IAAF rejects accusations of widespread doping in athletics
Paris, Aug 5 World governing body of athletics IAAF has "strongly" rejected media reports on widespread doping in the sport.
"The IAAF takes the allegations published by The Sunday Times and ARD very seriously and has investigated them thoroughly," said the nine-page statement by the International Association of Athletics Federations on Tuesday, reports Xinhua.

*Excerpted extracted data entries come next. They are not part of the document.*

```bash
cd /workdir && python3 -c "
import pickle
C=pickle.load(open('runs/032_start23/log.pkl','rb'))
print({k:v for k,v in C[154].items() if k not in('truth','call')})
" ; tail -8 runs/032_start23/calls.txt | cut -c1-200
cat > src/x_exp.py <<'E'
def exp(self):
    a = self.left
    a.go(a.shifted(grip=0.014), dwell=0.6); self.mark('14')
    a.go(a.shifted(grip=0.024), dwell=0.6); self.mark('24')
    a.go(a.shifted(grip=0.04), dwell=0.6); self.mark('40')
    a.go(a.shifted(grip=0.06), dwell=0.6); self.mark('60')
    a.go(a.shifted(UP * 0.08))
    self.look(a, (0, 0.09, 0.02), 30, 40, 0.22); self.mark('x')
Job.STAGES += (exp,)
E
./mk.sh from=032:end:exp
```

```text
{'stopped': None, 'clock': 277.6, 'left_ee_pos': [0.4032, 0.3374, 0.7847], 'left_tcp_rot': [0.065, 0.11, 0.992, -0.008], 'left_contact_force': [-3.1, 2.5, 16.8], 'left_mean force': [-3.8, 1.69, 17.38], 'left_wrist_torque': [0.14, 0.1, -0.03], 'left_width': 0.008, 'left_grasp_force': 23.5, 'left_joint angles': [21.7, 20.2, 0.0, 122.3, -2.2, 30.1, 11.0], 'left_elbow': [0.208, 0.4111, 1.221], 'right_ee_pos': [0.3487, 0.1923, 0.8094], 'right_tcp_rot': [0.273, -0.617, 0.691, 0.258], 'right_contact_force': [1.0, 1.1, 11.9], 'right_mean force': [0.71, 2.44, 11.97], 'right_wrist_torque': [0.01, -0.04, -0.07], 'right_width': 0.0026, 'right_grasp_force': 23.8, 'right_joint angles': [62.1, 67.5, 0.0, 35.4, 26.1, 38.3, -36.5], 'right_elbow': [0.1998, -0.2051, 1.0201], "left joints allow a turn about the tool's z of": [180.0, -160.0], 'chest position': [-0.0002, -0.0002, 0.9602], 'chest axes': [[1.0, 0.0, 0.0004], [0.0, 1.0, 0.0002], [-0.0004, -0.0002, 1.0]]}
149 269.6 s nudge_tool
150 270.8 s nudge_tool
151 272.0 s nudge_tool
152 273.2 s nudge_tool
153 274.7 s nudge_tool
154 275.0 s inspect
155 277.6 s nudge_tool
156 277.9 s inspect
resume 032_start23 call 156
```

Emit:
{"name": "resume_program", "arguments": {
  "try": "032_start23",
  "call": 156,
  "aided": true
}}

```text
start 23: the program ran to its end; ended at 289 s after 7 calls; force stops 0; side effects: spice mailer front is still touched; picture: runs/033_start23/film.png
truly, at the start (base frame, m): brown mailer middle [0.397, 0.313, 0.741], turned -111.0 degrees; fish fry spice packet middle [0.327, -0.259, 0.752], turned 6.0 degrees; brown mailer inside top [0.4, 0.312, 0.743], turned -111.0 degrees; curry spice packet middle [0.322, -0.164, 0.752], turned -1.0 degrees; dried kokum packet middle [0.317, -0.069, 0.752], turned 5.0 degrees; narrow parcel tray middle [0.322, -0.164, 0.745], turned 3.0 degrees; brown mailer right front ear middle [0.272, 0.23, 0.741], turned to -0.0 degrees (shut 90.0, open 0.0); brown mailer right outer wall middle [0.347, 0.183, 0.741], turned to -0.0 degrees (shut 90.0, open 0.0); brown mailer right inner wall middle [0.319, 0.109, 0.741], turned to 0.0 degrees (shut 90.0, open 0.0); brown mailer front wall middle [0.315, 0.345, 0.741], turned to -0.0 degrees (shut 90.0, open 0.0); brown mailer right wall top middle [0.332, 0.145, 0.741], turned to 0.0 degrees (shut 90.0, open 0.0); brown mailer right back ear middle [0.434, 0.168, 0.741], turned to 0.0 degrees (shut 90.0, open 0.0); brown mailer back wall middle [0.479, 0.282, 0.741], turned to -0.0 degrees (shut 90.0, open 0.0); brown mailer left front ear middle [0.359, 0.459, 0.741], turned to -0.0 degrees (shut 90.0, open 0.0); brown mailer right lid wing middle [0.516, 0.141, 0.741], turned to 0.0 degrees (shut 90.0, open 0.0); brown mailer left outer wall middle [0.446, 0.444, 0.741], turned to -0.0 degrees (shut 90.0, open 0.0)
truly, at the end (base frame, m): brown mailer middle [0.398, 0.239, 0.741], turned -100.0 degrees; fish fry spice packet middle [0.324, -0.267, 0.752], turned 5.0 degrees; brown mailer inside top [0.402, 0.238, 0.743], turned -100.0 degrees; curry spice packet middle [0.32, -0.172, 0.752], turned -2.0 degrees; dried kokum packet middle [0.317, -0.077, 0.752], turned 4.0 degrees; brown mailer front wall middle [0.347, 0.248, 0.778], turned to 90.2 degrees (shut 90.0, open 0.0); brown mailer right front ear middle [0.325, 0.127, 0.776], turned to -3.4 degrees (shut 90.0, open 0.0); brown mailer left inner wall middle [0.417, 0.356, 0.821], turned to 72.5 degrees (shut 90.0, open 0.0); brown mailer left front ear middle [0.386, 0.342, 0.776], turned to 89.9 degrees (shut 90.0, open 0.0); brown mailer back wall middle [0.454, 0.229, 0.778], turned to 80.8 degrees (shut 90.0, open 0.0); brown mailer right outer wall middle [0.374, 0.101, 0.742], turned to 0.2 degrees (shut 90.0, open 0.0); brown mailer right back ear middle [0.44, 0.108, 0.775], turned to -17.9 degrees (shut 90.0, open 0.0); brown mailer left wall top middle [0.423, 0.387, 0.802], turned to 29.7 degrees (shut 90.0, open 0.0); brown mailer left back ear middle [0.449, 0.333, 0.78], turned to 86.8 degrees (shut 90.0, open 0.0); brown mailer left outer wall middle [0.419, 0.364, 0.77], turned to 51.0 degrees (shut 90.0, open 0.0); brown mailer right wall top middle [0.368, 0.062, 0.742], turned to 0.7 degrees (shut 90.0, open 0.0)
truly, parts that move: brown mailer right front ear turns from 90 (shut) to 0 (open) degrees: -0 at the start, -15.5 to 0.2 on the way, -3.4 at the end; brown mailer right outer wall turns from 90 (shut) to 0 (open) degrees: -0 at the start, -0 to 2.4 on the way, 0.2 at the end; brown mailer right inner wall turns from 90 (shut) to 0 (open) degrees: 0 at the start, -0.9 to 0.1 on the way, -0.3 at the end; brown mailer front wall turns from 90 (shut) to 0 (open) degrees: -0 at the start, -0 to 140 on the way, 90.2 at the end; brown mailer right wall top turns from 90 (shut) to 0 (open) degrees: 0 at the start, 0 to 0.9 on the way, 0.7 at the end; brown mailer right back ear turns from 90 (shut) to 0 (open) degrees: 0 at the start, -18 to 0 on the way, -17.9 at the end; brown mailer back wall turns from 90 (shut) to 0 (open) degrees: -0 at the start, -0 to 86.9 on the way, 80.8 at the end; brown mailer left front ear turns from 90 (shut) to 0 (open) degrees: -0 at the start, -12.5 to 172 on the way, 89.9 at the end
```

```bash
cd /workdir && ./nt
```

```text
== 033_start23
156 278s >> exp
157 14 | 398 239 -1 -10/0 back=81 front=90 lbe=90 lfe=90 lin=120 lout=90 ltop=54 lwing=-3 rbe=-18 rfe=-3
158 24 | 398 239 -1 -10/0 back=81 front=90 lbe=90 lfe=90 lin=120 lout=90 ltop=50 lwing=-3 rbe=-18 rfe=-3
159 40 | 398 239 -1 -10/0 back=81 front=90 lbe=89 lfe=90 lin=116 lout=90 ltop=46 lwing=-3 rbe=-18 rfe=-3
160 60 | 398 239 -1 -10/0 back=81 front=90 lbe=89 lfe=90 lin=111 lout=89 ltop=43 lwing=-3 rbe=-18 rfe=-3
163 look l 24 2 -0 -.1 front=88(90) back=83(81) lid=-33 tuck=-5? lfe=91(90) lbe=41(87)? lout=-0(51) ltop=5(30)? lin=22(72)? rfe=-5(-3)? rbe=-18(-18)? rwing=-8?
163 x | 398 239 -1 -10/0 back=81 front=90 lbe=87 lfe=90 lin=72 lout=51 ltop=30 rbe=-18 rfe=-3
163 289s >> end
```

This is the first official reaction to the affair after German television channel ARD and British newspaper The Sunday Times alleged over the weekend to have obtained a database of 12,000 tests taken on 5,000 athletes which revealed extraordinary levels of doping.
According to the reports, more than 800 athletes in disciplines ranging from the 800 meters to the marathon had recorded one or more "abnormal" results, while 146 medals, including 55 golds, at the Olympics and world championships during 2001-2012 were won by athletes who have recorded suspicious tests.
"The published allegations were sensationalist and confusing: the results referred to were not positive tests. In fact, ARD and The Sunday Times both admit that their evaluation of the data did not prove doping," said the IAAF.
The athletics world governing body condemned the publication of "private" information, and said "the data on which the reports were based was not 'secret' - the IAAF published a detailed analysis of this data more than four years ago."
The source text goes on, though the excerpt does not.